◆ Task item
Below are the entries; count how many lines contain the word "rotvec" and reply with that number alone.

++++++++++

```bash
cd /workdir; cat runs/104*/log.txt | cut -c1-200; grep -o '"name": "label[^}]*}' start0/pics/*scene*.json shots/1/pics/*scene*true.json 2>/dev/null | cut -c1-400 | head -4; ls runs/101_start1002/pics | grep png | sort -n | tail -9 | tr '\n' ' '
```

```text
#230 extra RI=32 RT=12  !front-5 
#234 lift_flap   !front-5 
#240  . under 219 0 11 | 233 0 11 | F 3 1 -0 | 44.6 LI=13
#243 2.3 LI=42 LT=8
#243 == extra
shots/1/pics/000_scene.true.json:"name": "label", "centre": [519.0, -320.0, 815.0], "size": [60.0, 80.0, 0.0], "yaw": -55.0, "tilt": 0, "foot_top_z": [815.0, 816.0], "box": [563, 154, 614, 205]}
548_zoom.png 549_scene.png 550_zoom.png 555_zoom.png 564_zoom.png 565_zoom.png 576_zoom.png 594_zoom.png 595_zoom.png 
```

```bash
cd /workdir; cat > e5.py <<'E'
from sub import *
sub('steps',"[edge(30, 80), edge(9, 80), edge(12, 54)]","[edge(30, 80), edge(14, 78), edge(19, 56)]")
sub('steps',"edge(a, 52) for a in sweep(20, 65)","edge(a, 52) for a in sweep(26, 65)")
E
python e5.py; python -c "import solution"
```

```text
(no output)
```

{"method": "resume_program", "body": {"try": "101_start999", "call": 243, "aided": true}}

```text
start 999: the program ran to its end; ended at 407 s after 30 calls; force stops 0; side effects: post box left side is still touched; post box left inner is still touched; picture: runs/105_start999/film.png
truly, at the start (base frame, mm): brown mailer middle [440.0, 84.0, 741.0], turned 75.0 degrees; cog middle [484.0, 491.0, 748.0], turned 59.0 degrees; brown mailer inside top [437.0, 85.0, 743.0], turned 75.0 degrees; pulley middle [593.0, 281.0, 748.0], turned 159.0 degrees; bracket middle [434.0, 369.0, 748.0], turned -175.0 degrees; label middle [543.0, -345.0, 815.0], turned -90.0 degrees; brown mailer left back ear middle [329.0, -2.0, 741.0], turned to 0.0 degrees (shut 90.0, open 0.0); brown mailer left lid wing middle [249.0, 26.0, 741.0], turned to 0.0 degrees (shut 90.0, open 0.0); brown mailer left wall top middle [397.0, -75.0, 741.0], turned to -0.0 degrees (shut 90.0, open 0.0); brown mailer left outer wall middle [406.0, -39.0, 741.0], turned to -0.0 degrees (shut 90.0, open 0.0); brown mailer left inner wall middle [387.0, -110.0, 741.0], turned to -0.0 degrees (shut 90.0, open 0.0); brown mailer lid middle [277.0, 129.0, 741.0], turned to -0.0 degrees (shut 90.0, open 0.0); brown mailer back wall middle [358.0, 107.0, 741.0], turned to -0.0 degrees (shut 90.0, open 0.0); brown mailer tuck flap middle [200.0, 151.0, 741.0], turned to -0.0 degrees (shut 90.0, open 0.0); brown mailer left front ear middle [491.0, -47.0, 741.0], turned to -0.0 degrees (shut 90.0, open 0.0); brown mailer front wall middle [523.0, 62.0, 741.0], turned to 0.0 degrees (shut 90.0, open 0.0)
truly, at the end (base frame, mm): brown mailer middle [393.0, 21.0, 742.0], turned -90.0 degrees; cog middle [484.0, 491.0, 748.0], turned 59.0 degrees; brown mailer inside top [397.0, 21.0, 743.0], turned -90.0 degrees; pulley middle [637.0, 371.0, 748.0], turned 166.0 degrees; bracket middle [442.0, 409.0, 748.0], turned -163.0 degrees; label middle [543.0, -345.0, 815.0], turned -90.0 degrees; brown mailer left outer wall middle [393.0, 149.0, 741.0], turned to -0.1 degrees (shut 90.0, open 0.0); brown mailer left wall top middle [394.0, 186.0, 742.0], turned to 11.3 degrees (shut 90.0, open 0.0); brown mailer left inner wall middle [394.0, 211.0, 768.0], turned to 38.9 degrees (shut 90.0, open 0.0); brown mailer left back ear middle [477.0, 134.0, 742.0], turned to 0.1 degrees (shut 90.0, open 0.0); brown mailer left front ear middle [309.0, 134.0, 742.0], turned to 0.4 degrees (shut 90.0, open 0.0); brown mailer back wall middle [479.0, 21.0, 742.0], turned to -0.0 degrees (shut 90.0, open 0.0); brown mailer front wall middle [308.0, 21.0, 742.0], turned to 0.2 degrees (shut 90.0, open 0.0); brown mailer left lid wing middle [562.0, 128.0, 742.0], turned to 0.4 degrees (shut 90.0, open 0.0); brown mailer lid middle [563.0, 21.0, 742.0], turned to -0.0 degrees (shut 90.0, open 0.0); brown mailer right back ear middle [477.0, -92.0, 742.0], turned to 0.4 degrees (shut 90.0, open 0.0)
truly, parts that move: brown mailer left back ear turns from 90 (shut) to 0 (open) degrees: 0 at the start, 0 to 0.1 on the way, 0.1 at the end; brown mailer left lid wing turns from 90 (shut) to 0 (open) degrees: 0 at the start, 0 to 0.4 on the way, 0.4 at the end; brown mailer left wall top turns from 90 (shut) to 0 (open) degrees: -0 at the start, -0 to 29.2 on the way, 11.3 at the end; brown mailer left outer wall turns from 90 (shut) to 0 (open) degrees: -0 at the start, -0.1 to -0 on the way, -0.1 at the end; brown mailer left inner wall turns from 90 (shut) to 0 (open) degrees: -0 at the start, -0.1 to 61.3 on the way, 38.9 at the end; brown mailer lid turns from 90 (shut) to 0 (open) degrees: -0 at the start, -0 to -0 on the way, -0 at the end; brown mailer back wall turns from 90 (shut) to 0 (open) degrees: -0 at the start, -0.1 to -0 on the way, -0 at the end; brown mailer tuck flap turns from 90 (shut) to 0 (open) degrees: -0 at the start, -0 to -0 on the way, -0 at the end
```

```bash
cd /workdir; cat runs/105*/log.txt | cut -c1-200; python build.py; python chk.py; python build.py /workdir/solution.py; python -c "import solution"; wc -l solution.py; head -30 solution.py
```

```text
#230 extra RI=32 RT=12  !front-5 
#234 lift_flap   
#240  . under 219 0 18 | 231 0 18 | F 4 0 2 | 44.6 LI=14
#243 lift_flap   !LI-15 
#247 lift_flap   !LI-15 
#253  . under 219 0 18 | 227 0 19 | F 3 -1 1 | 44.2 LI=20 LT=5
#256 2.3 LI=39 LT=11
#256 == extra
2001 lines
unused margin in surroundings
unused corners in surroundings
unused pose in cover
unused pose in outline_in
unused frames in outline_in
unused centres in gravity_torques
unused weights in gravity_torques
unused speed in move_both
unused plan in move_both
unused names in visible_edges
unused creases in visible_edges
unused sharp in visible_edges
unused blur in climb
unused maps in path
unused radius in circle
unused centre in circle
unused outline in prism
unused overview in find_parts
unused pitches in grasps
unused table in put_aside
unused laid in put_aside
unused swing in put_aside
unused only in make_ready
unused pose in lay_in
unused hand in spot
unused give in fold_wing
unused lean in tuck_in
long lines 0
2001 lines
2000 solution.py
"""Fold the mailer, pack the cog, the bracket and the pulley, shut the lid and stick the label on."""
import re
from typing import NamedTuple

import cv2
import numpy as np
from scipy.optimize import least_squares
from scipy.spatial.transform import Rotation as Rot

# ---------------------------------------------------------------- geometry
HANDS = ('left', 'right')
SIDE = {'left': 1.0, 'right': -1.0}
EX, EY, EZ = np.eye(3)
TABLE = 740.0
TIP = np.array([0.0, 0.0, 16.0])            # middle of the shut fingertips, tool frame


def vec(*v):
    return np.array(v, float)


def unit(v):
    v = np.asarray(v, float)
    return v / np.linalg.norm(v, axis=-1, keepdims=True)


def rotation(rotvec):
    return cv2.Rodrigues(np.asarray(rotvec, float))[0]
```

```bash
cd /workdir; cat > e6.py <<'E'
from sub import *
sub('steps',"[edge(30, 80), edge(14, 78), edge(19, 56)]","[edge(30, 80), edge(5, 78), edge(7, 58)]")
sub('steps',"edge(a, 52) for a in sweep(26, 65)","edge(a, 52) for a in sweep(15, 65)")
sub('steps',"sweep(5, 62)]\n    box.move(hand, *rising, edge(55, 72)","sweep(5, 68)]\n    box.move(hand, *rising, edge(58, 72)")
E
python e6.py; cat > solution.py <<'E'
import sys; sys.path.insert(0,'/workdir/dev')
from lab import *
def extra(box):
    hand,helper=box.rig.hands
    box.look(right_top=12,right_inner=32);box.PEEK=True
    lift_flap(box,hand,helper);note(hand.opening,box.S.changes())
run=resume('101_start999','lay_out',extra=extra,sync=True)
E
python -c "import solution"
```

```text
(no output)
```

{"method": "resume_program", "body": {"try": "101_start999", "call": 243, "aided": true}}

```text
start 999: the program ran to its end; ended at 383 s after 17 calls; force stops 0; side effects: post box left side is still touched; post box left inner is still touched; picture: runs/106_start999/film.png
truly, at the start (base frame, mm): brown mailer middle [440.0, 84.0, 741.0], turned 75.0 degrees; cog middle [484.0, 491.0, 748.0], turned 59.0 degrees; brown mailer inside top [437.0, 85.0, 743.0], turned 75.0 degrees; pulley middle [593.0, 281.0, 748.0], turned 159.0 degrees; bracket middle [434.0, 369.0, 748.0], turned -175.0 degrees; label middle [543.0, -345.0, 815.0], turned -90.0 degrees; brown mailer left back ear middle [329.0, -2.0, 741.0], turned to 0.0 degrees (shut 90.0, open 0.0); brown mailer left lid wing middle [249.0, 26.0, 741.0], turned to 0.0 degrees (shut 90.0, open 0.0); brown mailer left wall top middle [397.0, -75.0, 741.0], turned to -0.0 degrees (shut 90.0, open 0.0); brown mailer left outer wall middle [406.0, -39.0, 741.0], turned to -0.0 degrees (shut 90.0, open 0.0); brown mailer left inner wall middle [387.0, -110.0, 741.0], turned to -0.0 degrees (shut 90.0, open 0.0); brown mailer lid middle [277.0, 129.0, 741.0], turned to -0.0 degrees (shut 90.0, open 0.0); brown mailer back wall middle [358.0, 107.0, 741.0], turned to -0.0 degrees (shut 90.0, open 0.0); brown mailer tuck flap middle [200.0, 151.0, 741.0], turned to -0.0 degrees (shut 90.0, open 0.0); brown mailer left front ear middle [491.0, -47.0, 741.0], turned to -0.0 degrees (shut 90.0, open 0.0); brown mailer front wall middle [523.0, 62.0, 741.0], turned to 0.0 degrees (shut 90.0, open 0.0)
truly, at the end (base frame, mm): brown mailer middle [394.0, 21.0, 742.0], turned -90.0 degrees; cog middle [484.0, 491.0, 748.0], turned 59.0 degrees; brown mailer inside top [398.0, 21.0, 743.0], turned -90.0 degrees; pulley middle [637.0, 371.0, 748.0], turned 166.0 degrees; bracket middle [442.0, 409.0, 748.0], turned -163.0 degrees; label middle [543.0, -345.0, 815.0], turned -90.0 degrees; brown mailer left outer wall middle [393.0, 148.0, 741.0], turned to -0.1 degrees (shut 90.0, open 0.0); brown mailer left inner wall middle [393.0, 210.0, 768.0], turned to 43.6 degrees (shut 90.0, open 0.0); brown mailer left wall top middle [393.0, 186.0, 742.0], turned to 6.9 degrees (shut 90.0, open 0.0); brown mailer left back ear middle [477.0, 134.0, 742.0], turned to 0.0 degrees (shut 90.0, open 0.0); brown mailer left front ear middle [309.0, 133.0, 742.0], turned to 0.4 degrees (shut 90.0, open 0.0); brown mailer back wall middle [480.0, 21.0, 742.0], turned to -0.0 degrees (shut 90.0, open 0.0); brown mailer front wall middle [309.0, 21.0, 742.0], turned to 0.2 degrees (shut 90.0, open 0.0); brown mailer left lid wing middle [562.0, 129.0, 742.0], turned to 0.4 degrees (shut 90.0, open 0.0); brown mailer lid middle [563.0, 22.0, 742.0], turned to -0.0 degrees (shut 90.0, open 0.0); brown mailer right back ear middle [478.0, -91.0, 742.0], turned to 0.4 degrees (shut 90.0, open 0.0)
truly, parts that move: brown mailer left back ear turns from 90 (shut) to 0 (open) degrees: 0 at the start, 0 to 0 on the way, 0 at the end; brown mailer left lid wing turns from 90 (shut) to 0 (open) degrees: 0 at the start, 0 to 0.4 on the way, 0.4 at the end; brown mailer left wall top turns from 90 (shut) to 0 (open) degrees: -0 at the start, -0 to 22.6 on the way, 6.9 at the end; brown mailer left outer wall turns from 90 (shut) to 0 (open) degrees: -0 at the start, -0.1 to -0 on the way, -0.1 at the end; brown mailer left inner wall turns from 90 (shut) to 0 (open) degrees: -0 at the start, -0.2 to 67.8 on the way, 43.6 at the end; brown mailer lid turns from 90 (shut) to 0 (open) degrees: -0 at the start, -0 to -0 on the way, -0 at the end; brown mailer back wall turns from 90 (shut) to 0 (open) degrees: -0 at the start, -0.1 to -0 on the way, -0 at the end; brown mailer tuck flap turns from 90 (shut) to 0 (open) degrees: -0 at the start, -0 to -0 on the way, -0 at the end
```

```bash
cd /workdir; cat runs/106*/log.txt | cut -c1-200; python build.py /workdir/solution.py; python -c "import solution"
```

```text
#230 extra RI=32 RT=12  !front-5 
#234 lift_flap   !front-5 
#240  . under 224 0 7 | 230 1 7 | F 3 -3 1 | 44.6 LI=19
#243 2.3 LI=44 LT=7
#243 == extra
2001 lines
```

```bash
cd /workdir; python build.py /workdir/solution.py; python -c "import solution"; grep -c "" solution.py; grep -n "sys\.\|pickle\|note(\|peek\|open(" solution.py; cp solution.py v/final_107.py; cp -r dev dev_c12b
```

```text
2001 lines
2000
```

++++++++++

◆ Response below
2